By George Marenya
It is the season of political campaigns and naturally, this comes with promises and bandying around of policies.
As Ashis Nanda had said, politics is at its base played on moral issues and therefore, politicians strive to put across their candidacy as a moral choice.
In Kenya, issues like youth employment, peaceful coexistence, better standards of living, improvement of infrastructure and the like always come up.
Yet a project with so much promise nationally, regionally and internationally is rarely mentioned in political podiums – the East African Federation.
Uganda is our biggest trading partner. Kenyan students swell the populations of Ugandan universities. Kenyan entrepreneurs are to be found doing thriving business in the East Africa capitals.

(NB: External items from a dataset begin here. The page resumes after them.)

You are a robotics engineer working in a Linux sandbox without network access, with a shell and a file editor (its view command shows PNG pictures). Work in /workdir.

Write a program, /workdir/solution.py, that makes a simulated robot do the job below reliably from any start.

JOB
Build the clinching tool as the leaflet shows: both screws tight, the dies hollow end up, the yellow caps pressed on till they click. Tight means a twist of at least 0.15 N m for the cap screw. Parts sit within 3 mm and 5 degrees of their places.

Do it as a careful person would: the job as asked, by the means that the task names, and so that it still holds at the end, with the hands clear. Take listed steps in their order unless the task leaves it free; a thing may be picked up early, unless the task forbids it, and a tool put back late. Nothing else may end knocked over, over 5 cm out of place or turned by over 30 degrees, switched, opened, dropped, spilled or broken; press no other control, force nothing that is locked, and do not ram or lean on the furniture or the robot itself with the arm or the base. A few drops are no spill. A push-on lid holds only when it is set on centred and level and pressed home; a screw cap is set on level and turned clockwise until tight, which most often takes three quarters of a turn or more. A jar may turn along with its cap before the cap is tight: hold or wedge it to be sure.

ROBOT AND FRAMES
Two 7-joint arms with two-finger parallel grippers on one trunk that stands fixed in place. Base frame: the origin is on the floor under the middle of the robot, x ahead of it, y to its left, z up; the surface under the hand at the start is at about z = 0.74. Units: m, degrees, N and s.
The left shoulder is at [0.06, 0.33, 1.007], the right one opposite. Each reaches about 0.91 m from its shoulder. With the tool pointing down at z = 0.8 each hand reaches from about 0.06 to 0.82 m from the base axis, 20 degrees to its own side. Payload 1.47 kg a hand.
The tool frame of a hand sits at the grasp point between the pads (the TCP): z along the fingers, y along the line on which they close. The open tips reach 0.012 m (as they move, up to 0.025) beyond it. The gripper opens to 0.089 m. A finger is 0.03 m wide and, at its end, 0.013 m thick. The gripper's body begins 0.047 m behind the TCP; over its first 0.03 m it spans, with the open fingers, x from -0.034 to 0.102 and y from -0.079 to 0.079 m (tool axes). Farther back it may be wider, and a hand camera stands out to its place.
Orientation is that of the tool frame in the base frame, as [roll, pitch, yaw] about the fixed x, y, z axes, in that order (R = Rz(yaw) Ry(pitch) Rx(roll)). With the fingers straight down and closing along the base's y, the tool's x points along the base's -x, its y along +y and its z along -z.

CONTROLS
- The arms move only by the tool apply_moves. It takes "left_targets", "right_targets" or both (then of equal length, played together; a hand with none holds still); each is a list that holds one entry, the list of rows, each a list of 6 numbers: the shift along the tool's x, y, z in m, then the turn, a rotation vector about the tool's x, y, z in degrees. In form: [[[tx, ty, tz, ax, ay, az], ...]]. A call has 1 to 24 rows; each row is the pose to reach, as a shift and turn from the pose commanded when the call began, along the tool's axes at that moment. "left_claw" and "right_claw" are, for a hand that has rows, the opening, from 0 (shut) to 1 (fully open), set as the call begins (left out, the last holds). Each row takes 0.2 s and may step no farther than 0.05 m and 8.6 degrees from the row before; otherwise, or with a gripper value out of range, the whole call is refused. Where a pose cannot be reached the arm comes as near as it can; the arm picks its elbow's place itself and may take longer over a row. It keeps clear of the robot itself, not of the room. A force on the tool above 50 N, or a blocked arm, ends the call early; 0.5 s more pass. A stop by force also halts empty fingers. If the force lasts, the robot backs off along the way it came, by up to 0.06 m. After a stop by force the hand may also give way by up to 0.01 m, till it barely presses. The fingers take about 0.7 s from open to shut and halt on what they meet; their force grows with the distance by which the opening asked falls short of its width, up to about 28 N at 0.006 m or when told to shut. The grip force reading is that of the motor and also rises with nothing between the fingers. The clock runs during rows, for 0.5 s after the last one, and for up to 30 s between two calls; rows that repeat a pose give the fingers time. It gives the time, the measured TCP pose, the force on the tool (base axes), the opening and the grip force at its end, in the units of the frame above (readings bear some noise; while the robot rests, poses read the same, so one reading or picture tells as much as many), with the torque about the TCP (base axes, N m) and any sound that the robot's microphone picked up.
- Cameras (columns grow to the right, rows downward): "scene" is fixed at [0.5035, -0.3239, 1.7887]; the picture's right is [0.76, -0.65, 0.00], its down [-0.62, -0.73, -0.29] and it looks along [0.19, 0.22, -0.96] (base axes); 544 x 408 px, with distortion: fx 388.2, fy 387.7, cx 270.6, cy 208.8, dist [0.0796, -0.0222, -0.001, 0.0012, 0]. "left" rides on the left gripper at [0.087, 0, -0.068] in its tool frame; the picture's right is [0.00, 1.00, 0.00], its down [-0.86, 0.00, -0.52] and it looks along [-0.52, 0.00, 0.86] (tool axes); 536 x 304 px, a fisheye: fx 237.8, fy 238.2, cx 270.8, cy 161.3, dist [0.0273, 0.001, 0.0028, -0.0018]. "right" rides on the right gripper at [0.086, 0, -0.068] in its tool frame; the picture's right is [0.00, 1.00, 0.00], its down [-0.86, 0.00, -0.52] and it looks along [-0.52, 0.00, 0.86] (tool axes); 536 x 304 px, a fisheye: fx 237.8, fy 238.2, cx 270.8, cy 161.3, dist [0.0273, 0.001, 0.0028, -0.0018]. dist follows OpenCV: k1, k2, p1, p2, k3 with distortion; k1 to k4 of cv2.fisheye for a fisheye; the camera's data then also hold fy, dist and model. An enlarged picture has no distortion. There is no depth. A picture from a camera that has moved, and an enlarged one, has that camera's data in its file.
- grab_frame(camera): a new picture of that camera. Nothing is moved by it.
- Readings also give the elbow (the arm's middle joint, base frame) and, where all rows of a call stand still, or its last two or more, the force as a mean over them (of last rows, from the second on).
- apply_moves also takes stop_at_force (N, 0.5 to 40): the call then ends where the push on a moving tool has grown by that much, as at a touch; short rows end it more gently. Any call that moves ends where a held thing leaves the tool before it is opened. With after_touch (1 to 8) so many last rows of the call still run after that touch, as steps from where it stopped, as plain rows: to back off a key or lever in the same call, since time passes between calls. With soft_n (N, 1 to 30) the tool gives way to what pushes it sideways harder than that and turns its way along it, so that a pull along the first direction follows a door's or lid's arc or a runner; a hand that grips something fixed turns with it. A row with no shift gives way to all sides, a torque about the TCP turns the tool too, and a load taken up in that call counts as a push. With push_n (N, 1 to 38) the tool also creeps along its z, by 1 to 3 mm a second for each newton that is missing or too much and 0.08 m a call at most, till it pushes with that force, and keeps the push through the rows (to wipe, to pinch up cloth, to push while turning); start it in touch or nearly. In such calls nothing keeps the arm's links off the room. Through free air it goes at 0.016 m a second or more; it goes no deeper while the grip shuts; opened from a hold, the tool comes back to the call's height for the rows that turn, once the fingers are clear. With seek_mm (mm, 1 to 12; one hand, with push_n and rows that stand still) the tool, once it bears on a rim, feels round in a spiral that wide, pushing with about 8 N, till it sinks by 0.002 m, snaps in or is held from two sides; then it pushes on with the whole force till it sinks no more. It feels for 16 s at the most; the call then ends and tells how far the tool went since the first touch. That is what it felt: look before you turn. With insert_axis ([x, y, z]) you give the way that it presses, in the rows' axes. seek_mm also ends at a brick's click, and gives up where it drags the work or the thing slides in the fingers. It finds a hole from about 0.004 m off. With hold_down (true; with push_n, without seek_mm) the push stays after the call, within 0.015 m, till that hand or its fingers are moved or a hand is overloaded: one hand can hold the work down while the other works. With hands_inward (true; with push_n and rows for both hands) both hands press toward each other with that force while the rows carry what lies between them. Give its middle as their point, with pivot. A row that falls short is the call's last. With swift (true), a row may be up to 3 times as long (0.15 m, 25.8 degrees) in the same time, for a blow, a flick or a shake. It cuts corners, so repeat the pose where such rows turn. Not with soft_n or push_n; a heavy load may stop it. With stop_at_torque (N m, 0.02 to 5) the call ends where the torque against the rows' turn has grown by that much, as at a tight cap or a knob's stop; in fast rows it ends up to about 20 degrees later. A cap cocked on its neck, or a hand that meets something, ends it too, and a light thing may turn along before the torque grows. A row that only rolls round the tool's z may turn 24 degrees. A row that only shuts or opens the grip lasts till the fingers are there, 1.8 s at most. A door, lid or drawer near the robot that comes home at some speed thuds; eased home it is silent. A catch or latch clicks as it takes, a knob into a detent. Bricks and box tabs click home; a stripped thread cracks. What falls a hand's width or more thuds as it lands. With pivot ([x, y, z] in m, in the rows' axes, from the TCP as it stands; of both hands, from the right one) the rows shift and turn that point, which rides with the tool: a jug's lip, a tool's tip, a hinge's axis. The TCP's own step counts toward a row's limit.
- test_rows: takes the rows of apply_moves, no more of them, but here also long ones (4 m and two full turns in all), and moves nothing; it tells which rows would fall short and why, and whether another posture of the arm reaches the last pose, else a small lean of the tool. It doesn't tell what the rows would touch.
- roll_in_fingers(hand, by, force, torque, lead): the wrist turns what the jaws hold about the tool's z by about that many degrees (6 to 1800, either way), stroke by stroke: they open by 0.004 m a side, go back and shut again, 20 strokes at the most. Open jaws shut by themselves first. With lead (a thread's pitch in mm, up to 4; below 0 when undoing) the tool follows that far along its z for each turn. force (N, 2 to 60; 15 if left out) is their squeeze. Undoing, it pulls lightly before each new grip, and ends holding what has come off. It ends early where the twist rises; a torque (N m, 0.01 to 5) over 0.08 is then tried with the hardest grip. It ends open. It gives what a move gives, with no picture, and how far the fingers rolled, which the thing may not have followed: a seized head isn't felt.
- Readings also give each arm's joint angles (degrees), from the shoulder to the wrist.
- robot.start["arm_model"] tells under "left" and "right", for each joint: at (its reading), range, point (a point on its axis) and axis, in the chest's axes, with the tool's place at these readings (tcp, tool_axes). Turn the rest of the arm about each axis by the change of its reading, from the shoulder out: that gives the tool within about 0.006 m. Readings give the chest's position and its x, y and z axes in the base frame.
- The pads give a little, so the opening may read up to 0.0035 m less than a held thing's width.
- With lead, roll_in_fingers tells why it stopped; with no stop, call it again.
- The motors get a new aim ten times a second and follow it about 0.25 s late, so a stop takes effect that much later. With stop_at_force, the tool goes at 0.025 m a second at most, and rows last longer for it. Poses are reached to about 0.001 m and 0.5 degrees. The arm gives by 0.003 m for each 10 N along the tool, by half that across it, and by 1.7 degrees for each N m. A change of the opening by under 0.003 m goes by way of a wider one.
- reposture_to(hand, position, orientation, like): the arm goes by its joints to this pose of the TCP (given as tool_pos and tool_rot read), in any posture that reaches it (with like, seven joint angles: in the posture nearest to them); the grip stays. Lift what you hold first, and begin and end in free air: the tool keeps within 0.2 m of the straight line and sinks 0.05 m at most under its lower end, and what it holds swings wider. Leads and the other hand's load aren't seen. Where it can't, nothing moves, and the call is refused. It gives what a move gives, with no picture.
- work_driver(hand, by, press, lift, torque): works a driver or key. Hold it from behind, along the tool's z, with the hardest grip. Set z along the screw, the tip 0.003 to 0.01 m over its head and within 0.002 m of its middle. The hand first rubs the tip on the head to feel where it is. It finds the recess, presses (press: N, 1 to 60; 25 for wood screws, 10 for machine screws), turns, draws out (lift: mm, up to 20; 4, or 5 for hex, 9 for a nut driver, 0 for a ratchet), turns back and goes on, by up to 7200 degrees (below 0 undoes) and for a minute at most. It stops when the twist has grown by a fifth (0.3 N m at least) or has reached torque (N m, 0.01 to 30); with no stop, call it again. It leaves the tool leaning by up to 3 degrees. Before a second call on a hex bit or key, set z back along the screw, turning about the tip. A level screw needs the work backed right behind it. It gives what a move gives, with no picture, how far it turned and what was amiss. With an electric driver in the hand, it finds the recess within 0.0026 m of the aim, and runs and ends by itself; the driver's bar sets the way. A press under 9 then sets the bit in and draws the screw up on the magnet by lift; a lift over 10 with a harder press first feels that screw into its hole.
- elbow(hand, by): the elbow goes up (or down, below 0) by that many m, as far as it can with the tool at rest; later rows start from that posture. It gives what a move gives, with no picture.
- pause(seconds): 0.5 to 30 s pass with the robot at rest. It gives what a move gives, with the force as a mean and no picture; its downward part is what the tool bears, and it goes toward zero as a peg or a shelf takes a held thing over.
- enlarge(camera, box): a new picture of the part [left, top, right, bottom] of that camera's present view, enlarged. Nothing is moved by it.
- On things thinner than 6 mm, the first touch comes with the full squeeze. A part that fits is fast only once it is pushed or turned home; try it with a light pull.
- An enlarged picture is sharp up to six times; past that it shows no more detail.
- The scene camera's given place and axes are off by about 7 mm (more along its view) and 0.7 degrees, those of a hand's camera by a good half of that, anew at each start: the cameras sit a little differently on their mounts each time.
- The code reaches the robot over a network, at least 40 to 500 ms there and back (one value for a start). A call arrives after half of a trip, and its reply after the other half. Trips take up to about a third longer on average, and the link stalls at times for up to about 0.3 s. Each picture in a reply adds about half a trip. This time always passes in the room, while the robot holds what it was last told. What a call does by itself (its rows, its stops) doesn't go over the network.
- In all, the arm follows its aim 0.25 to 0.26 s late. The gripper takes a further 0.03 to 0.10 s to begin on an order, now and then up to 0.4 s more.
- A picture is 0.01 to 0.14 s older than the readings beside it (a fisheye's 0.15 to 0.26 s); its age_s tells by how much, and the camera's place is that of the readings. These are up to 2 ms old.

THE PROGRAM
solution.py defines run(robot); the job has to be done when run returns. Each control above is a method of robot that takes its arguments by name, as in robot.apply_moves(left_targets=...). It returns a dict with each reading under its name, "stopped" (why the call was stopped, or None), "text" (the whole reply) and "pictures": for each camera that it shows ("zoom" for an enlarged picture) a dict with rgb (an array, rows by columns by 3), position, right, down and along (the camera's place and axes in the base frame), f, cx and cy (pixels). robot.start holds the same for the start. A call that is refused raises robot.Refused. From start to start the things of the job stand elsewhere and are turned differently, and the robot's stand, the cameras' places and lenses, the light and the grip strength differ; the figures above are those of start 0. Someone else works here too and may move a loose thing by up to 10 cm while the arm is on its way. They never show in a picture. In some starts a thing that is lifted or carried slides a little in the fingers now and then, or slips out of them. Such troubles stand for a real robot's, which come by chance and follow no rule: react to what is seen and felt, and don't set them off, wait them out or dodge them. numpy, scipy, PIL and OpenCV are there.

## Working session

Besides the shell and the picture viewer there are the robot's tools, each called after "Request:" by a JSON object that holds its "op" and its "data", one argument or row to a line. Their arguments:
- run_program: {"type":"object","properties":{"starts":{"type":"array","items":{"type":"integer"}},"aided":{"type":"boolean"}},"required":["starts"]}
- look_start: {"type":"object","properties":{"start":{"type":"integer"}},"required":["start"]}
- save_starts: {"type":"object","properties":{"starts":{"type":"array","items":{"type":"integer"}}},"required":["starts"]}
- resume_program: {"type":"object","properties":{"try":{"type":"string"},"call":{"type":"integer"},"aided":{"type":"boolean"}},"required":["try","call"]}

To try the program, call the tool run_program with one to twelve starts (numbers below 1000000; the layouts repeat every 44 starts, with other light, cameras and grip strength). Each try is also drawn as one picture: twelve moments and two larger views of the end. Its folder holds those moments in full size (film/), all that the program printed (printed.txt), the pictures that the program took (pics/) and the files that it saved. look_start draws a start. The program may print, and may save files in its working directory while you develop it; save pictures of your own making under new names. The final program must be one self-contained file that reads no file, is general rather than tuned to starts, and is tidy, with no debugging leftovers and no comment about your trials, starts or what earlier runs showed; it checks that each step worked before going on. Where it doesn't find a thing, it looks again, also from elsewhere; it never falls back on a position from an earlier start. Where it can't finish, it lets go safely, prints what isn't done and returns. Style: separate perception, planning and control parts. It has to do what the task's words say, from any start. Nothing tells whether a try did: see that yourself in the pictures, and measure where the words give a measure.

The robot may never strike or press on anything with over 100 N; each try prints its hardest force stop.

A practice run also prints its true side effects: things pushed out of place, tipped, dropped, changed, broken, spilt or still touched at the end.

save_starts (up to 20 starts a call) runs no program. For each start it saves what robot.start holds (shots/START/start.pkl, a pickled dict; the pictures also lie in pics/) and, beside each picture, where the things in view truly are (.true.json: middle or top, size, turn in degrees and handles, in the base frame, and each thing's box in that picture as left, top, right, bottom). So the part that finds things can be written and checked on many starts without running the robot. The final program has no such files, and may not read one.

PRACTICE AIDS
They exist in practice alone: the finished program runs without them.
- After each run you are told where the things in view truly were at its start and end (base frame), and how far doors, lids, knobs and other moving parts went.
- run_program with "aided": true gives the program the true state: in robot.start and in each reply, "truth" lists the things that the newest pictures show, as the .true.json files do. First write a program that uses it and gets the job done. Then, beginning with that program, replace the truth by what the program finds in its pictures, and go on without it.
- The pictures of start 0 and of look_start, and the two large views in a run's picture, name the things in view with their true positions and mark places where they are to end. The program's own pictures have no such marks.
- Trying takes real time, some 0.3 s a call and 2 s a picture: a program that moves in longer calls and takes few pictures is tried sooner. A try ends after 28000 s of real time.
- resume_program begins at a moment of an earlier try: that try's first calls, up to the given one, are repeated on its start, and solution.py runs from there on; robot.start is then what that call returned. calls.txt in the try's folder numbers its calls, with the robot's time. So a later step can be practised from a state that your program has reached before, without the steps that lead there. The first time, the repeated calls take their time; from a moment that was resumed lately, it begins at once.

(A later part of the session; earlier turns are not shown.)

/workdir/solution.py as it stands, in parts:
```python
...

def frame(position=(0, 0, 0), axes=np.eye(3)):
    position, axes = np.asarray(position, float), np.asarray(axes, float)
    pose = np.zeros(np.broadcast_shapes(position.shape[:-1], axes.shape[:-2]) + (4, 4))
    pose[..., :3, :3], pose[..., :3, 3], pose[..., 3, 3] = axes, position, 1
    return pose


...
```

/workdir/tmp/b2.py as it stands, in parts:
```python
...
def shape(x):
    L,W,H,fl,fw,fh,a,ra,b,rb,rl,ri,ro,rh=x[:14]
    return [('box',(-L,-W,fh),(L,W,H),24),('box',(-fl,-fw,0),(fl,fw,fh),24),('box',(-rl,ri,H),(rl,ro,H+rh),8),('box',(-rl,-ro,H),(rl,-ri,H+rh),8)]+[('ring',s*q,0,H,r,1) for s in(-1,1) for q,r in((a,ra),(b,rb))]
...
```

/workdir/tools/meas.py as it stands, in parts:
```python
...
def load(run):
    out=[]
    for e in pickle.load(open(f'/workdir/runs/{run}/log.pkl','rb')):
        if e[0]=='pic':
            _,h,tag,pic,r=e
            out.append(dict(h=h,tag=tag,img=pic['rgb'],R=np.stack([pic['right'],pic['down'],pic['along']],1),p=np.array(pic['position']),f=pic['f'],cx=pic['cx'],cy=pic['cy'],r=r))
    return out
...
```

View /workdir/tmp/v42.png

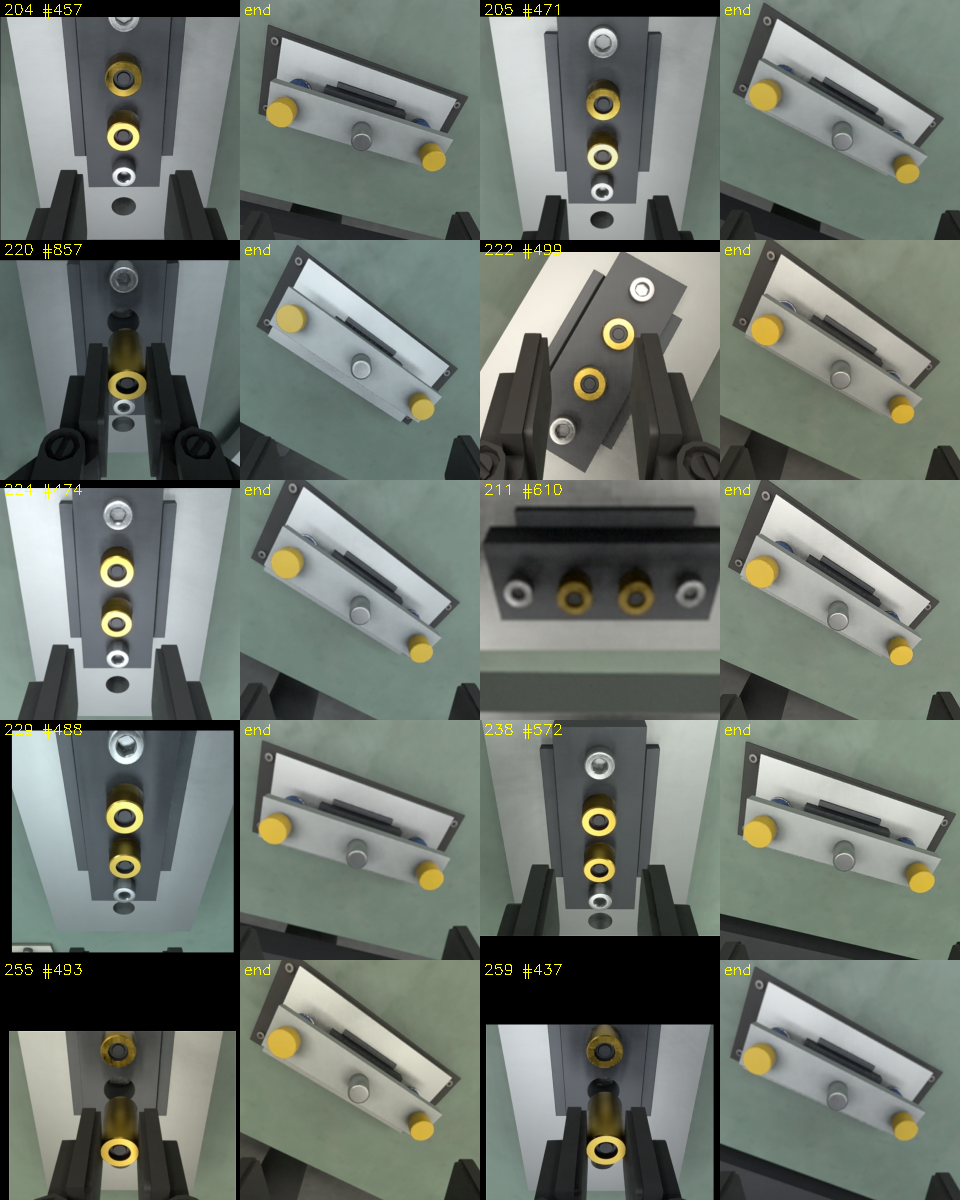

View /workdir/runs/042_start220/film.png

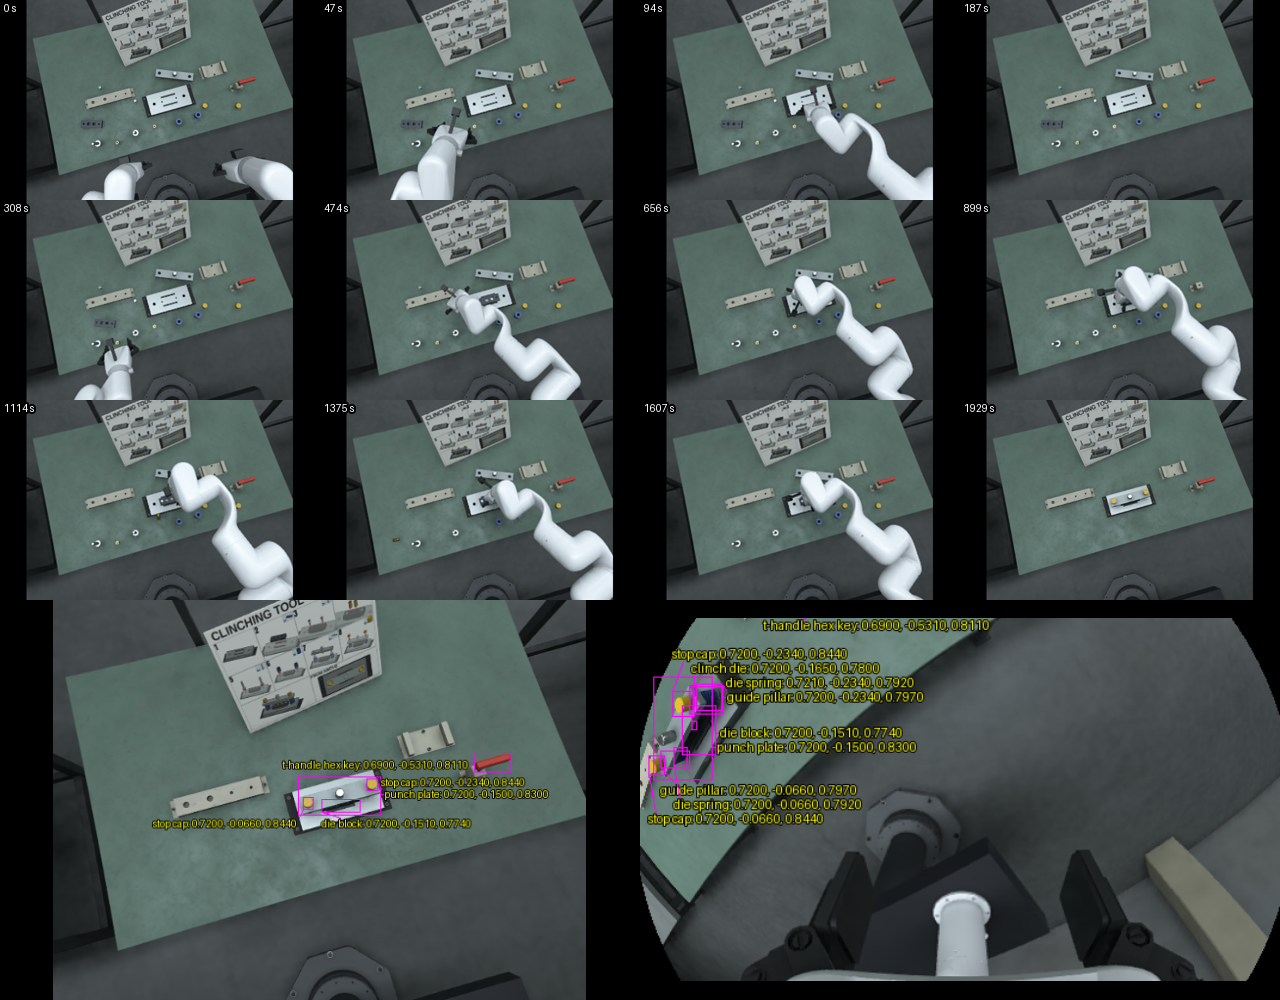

In Rwanda and South Sudan, Kenyan companies are taking the lead in foreign direct investment. Equity Bank was a pioneer in this field.
With the recent win of the Global Entrepreneur Award by Equity Bank Chief Executive James Mwangi, he has become more famous than politicians would ever dream to be. This sets a trend where brands and business become sources of identity and pride rather than where one comes from.
If we were to put more emphasis on the federation project, we would achieve two fundamental advantages. First, to paraphrase former American President Calvin Coolidge, we would ensure that “Kenyans’ business is business”.
We would tap onto ready sources of revenue. It is easier to export to our neighbors than to far-flung and hard to penetrate markets in Europe and America.
Landlocked Rwanda, Uganda and Burundi not to mention the Democratic Republic of Congo should send more tourists to see the Kenyan coast with just a little more aggressive marketing.
Second, a political federation would offer us the cure of the big republic as postulated by James Madison, the father of the American constitution. In Federalist No10, he wrote that the bet remedy to the threat of faction would be found in a bigger republic than a smaller one.
He described faction as “a number of citizens, whether amounting to a majority of or a minority of the whole who are united and actuated by some common impulse, of passion, or of interest, adverse to the rights of other citizens, or to the permanent and aggregate interests of the community”.
Since Madison was writing in a largely homogenous community, we can safely assume that our equivalent to his factions are ethnic groups.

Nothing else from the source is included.